Manitoba's children's advocate says an Indigenous teenager was left homeless and at risk for sexual exploitation when she asked social agencies for help in the weeks before she was found dead in a river but was told there were no beds available.

Daphne Penrose says in her report into the death of Tina Fontaine that social workers and others ignored multiple signs that the girl was spiralling downward and in danger.

"Throughout her life, Tina needed an array of services from child and family, education, victim support, law enforcement, health and mental-health systems," Penrose says in her report.

"At times, particularly in the final months of her life, some of these services were unavailable, not easily accessible, or ill-co-ordinated, which did not provide the supports and interventions she desperately needed."

Penrose makes five recommendations which she says need to be acted on quickly because children and youth are still facing the same risks and getting the same responses as Tina.

Tina, who was 15, left her home on the Sagkeeng First Nation to reconnect with her birth mother in Winnipeg in June 2014.

The girl's body was found wrapped in a duvet cover and weighed down by rocks in the Red River that August.

The highly anticipated report was released Tuesday on Tina's home reserve.

Her death renewed calls for a national inquiry into missing and murdered Indigenous women and inspired volunteer groups such as the Bear Clan Patrol, an Indigenous-led neighbourhood watch group.

Tina had interactions with child-welfare workers, police and the health system before she died.

"Every system failed her," Thelma Favel, Tina's great-aunt who raised her, said after Penrose delivered the report to her before it was officially released.

Favel said she is happy with the recommendations and family members hope the report will make sure no other children fall through the cracks.

Tina spent much of her childhood living with Favel at Sagkeeng.
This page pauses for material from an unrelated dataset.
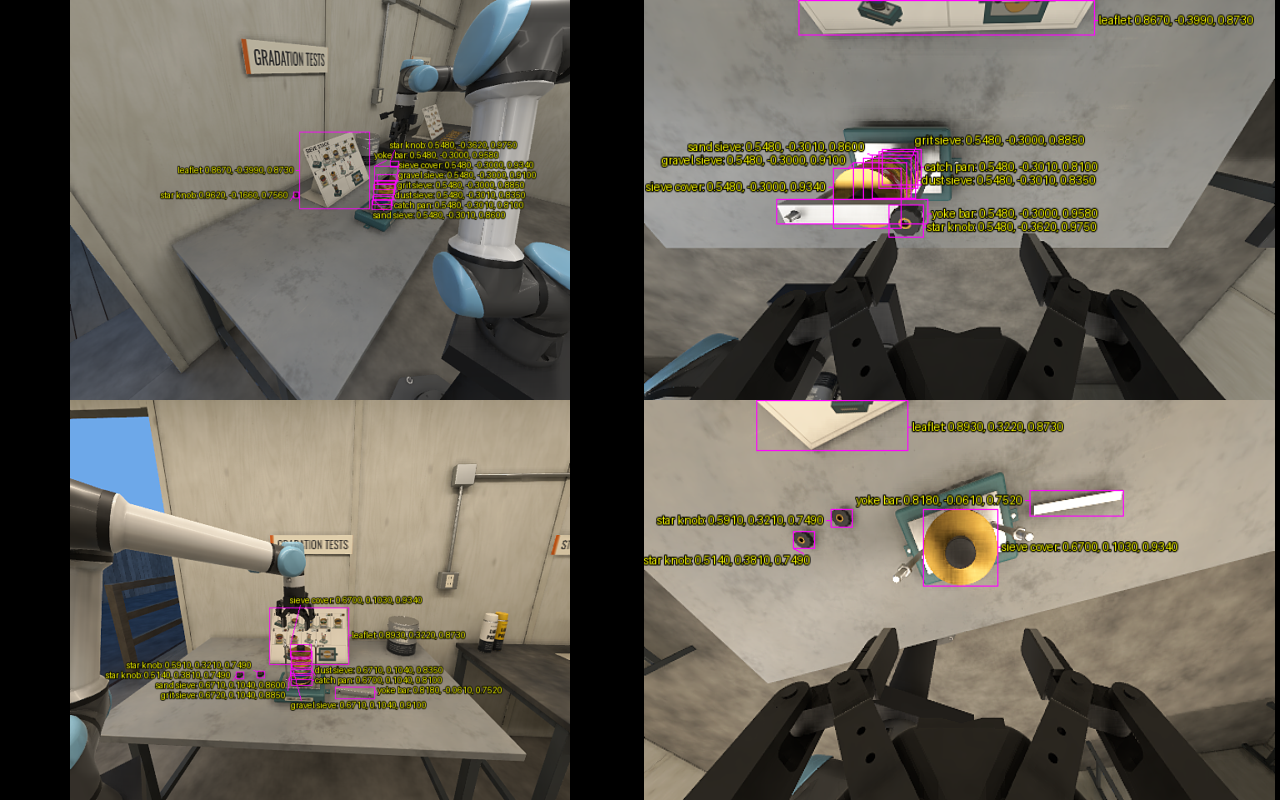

But the teen struggled to cope after her father, Eugene Fontaine, was beaten to death in 2011. Two men pleaded guilty to manslaughter and victim impact statements at their trial described how Tina drifted away from the people closest to her after his death.

Favel remembers Tina as kind, funny and healthy, weighing more than 100 pounds when she left for the city. Her body weighed 72 pounds when it was pulled from the river.

During the second-degree murder trial for Raymond Cormier — the man acquitted last year in Tina's death — court heard details about what happened in the weeks after she left the First Nation.

The teenager was placed in a hotel by social workers. She spent time on the streets and was sexually exploited. She was also treated at a hospital, interacted with police and called 911.

There were still many questions after the trial about what happened to Tina. Favel said some of those answers can be found in the advocate's report.

"I'm just happy the way they wrote it, that they investigated and everything."